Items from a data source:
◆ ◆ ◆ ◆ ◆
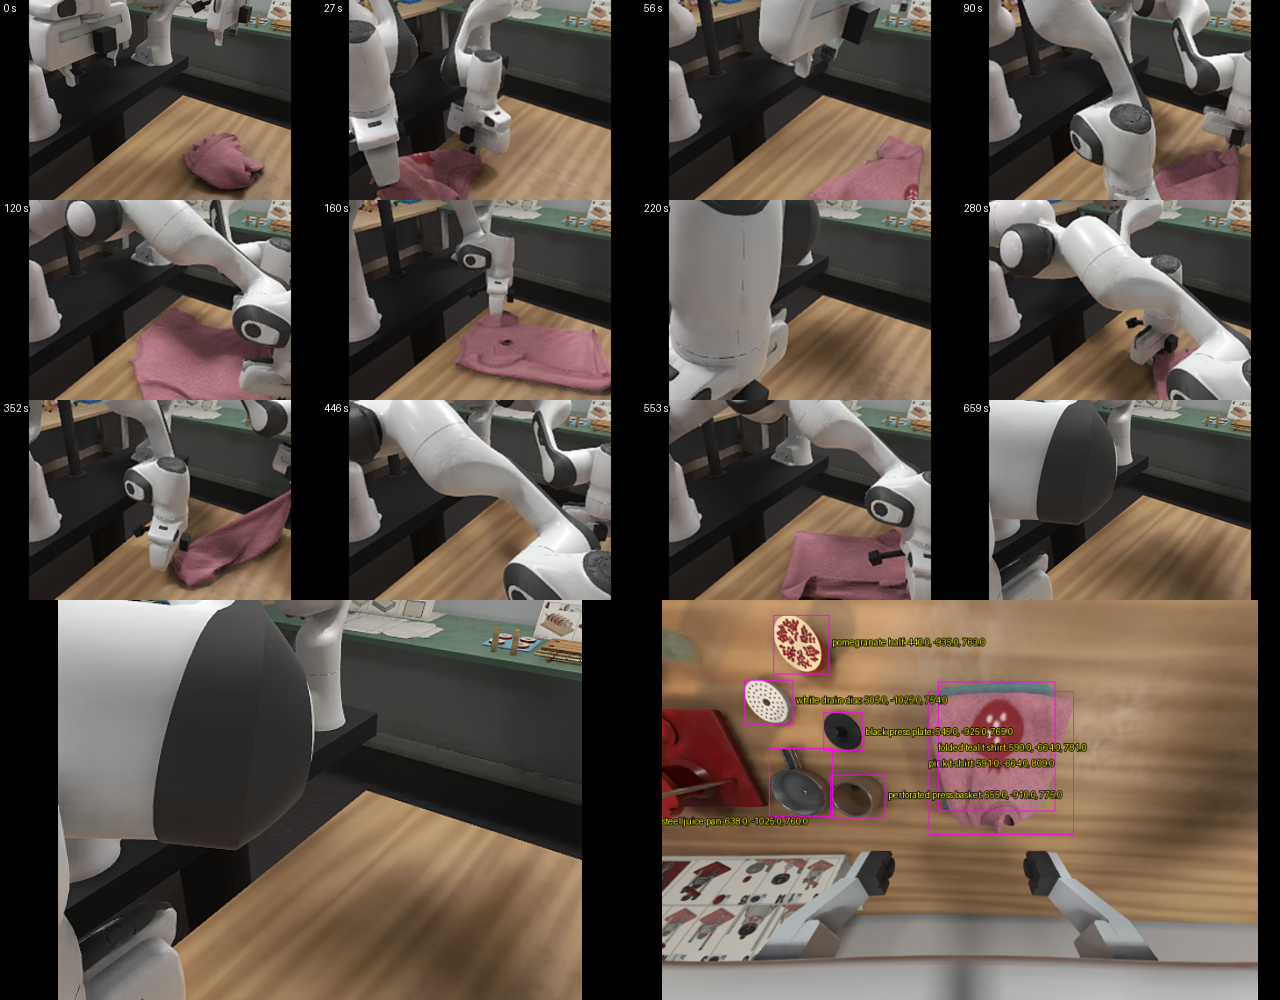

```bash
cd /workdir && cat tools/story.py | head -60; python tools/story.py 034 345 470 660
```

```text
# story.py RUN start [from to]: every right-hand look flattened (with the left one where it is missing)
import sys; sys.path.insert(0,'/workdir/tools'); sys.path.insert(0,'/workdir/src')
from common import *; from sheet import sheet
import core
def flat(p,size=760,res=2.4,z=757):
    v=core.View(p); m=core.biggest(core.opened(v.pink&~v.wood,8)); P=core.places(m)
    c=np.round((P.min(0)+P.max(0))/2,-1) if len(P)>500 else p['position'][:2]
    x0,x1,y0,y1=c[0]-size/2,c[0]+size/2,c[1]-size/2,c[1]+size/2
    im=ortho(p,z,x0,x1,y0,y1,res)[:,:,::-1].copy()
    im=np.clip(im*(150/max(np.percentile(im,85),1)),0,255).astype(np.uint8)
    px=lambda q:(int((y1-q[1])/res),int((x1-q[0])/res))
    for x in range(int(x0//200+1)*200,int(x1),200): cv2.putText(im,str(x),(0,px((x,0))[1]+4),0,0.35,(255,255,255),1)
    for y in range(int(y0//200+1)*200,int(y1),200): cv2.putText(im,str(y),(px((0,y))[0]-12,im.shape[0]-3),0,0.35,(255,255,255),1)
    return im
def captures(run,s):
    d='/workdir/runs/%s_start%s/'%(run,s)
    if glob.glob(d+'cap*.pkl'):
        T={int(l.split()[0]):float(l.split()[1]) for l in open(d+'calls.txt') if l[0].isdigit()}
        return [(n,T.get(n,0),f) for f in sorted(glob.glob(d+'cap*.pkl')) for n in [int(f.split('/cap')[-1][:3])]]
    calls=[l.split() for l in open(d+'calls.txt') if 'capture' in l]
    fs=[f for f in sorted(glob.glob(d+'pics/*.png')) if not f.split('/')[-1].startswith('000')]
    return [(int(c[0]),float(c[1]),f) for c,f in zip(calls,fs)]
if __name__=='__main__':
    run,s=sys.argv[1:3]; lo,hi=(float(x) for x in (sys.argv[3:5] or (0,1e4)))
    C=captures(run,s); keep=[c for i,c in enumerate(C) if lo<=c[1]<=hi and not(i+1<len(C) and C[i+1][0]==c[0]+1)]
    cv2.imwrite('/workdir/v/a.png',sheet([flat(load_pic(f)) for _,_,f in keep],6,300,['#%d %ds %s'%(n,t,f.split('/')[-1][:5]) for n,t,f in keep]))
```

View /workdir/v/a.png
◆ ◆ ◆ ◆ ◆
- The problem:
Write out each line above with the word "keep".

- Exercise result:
    C=captures(run,s); keep=[c for i,c in enumerate(C) if lo<=c[1]<=hi and not(i+1<len(C) and C[i+1][0]==c[0]+1)]
    cv2.imwrite('/workdir/v/a.png',sheet([flat(load_pic(f)) for _,_,f in keep],6,300,['#%d %ds %s'%(n,t,f.split('/')[-1][:5]) for n,t,f in keep]))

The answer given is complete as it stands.